Скажи им таинство свободы38…
Хомяков39
Исследуя вопрос о вере, я пытался показать, что, веруя в Бога, человек создаёт свой реальный жизненный центр и строит, исходя из него, свою душу: благодаря этому, он сам становится живым духовным единством, с единственным центром и неколеблющимся строением, – он приобретает зрелый и законченный духовный характер. На этом пути он обретает священную и главную цель своей жизни, которою стоит жить, за которую стоит бороться и в борьбе за неё отдать свою жизнь: эта главная цель его жизни именуется делом Божиим на земле, т. е. делом религиозно осмысленной духовной культуры.

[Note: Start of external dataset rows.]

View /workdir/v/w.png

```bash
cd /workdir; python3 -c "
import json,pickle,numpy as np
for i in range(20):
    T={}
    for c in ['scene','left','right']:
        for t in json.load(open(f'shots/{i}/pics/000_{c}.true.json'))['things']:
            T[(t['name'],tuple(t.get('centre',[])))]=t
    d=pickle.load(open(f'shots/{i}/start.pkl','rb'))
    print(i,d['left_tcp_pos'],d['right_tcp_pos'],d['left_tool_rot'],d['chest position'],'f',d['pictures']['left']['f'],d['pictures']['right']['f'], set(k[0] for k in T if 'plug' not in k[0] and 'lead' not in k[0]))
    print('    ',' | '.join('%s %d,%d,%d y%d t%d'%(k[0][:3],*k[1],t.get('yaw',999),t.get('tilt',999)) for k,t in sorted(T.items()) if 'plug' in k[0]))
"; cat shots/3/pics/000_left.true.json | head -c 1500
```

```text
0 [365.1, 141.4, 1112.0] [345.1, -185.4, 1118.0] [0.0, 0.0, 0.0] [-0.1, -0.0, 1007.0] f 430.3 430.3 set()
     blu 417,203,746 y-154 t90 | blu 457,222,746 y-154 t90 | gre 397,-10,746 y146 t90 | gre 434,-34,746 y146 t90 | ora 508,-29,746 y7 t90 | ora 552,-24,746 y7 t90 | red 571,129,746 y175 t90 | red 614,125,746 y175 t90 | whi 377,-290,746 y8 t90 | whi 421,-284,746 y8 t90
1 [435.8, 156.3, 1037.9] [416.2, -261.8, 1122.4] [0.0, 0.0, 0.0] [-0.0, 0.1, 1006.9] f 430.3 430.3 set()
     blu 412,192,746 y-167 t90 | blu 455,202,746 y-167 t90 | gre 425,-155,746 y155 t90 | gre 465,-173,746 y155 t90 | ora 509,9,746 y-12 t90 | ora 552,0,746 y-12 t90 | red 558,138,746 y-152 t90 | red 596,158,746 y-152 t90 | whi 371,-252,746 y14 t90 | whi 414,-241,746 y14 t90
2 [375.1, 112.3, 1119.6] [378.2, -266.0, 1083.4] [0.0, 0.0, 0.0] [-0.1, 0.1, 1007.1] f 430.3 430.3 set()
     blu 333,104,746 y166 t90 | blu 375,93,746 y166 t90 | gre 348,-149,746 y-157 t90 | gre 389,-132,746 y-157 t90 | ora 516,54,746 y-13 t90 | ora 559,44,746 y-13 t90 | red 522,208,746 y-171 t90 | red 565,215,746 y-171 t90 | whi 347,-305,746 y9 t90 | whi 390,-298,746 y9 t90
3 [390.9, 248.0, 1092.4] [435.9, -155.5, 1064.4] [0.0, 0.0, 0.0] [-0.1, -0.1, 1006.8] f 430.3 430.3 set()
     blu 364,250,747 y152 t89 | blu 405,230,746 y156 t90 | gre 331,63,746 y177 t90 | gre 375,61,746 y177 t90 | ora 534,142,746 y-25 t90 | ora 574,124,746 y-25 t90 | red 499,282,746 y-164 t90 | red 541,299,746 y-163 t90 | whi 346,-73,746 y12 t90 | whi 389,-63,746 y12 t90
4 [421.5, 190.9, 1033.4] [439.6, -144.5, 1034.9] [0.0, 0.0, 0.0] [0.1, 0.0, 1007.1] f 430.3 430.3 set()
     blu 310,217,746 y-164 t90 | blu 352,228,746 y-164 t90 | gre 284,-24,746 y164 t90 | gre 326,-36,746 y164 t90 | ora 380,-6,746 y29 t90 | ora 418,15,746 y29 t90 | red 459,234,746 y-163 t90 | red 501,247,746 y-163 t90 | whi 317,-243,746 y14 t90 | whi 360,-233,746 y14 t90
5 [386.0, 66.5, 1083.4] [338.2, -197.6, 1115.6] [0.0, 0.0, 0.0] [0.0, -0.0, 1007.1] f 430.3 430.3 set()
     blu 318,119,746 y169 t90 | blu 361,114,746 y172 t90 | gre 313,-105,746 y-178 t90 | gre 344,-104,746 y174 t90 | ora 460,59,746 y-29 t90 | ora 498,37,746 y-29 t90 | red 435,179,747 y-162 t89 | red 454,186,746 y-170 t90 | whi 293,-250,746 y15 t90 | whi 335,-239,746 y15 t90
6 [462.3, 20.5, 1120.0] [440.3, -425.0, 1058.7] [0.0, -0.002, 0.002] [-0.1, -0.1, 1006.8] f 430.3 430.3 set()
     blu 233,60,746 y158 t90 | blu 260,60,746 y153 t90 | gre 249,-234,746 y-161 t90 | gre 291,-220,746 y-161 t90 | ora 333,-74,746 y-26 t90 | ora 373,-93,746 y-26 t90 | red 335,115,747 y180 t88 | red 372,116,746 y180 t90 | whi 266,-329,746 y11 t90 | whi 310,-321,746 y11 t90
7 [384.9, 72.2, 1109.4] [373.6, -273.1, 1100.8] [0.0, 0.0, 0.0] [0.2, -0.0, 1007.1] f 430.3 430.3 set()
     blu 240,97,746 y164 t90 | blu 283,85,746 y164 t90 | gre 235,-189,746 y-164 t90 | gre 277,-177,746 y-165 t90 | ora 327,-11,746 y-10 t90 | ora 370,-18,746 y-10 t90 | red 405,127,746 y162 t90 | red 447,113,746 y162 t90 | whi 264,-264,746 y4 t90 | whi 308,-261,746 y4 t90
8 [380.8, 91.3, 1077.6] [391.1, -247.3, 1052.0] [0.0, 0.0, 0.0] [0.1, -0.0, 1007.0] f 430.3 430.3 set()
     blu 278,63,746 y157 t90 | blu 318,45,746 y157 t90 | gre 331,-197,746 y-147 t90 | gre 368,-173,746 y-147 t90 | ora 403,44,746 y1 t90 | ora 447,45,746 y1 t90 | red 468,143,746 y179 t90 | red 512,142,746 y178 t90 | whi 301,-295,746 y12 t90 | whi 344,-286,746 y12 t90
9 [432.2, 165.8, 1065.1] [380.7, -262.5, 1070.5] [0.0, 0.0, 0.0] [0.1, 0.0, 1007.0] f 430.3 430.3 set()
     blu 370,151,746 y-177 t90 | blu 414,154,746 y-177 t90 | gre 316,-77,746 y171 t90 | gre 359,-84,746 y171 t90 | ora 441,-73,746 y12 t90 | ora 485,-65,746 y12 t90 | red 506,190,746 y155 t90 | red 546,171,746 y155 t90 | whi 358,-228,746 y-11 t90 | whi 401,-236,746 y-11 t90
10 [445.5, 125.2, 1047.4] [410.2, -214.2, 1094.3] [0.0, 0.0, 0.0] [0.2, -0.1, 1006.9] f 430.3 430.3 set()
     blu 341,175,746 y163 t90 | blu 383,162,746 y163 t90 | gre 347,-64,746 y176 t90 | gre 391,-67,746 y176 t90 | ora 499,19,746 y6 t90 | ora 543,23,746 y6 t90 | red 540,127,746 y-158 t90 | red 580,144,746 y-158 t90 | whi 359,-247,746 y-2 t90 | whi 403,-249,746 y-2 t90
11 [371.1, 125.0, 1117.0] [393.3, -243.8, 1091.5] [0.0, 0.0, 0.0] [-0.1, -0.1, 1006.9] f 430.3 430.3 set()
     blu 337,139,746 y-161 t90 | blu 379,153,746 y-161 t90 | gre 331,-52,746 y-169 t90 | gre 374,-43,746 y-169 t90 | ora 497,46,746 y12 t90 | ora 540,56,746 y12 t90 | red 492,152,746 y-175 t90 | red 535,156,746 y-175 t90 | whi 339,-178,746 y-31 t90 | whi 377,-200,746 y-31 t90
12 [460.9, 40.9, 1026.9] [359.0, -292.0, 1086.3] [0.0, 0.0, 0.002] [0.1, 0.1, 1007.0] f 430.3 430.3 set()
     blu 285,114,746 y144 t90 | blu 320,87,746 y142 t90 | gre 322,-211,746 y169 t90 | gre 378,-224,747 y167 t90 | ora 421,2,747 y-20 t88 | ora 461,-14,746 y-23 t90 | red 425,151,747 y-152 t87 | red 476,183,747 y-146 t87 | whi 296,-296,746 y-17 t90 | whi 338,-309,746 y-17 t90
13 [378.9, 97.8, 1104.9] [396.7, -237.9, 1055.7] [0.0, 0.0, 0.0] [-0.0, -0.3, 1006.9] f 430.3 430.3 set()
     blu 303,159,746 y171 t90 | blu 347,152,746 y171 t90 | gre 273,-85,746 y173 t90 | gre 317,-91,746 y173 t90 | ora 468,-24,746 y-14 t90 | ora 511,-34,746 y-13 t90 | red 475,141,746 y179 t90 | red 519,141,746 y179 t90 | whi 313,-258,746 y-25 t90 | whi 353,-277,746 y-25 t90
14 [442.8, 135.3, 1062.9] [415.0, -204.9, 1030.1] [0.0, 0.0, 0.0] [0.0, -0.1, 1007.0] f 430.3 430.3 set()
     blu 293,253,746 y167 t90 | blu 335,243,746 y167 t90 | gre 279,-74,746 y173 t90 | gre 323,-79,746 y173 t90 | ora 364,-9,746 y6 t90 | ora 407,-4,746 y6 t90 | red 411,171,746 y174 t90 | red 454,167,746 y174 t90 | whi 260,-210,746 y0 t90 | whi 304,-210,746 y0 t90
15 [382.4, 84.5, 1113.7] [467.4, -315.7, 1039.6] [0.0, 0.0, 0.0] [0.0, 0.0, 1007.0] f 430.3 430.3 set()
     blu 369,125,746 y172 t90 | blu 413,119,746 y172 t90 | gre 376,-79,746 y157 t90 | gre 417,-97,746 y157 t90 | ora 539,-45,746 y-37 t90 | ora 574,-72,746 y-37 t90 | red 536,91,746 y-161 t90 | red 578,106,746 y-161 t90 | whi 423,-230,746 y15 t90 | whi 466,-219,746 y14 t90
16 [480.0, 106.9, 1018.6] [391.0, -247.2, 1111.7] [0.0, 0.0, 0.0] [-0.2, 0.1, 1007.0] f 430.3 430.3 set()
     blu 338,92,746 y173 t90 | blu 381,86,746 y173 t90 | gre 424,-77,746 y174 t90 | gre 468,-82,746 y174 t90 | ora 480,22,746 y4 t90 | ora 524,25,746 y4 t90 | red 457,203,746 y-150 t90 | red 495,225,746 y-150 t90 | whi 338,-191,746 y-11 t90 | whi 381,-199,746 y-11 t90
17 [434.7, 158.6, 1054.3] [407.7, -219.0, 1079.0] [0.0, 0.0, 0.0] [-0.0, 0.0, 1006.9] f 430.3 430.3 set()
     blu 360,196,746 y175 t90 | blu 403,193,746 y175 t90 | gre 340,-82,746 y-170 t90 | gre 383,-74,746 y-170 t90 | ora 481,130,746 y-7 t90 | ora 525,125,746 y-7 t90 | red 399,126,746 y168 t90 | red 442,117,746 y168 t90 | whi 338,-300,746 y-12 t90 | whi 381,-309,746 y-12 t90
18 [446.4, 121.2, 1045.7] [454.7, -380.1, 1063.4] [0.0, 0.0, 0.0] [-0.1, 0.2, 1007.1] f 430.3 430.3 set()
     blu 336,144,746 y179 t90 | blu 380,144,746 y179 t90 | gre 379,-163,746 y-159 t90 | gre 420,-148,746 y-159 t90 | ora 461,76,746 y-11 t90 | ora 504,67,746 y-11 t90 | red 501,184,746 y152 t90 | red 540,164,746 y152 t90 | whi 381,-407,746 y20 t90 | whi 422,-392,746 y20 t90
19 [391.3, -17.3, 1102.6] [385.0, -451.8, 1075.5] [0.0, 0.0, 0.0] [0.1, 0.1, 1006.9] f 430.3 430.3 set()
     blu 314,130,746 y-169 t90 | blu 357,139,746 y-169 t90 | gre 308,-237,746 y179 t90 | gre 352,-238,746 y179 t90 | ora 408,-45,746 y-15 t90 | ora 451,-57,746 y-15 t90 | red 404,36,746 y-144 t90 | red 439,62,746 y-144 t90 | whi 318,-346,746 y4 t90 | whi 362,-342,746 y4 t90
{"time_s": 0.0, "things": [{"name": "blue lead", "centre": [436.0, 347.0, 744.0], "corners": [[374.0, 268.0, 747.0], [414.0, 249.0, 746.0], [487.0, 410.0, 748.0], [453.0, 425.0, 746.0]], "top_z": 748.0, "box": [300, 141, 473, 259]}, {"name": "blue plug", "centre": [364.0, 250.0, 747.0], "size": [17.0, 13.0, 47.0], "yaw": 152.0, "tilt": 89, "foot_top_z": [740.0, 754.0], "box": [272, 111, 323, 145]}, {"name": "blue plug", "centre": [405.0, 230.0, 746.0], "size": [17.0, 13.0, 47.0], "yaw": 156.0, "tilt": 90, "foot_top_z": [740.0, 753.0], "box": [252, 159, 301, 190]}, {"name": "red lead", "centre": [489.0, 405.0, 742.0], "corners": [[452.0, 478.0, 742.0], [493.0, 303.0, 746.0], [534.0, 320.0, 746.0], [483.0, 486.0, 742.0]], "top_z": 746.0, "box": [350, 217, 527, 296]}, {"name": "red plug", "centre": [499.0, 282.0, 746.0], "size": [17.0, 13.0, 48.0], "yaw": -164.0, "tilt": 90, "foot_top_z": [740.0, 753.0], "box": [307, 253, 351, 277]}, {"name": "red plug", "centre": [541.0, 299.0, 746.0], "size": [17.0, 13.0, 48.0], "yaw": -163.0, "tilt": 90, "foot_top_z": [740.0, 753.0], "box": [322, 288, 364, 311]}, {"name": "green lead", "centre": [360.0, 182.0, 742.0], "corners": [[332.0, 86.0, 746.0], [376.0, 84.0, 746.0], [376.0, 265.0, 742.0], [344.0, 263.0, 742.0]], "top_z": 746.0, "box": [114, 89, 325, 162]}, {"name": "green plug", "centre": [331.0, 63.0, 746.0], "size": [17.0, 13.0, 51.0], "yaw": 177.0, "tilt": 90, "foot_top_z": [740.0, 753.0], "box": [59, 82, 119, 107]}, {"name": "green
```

Оказывается, что вера не есть просто некоторое «ощущение» или «чувство». Напротив, она есть некий целостный жизненный опыт, некое миросозерцание и система действий; она вовлекает в свой процесс и волю, и мысль, и слово, и дело – всё сразу, всего человека целиком, ибо вера исходит из последней глубины человеческого существа и потому неизбежно захватывает всего человека. Только при этом условии вера становится деятельной, творческой верой: укоренённой, искренней, цельной и победной.
Но для того, чтобы вера возникла и разгорелась и приняла такую силу и обличье, человек должен быть в своей вере свободен.
Что значит «свободен»? Какая свобода имеется здесь в виду? Свобода от чего и ради чего?
Здесь имеется в виду прежде всего внешняя свобода человеческой личности. Не свобода делать всё, что кому захочется, с тем, чтобы другие люди не смели никому и ни в чём мешать, но свобода веры, воззрений и убеждений, в которую другие люди не имели бы права вторгаться с насильственными предписаниями и запрещениями, иными словами – свобода от недуховного и противодуховного давления, от принуждения и запрета, от грубой силы, угрозы и преследования. Ввиду того что здесь дело идёт об ограждении извне духовного опыта и веры, такую свободу можно обозначить как «внешнюю», или «отрицательную»; она ограждает интимный и глубокий процесс богоискания от насилия со стороны других людей и постольку её можно обозначить и как «общественную»… Её формула может быть выражена таю «не заставляй меня насильственно, не принуждай меня угрозами, не запрещай мне, не прельщай меня земными наградами и не отпугивай меня наказаниями… предоставь мне самому испытать Божественность Божественного, уверовать в Бога и свободно принять Его закон моим сердцем и моей волею…» Эта формула требует для человека «религиозной автономии» (букв, с греческого – «самозакония»), в отличие от «гетерономии» (с греч. – «чужезакония», т. е. предписания или запрещения, идущего от других людей).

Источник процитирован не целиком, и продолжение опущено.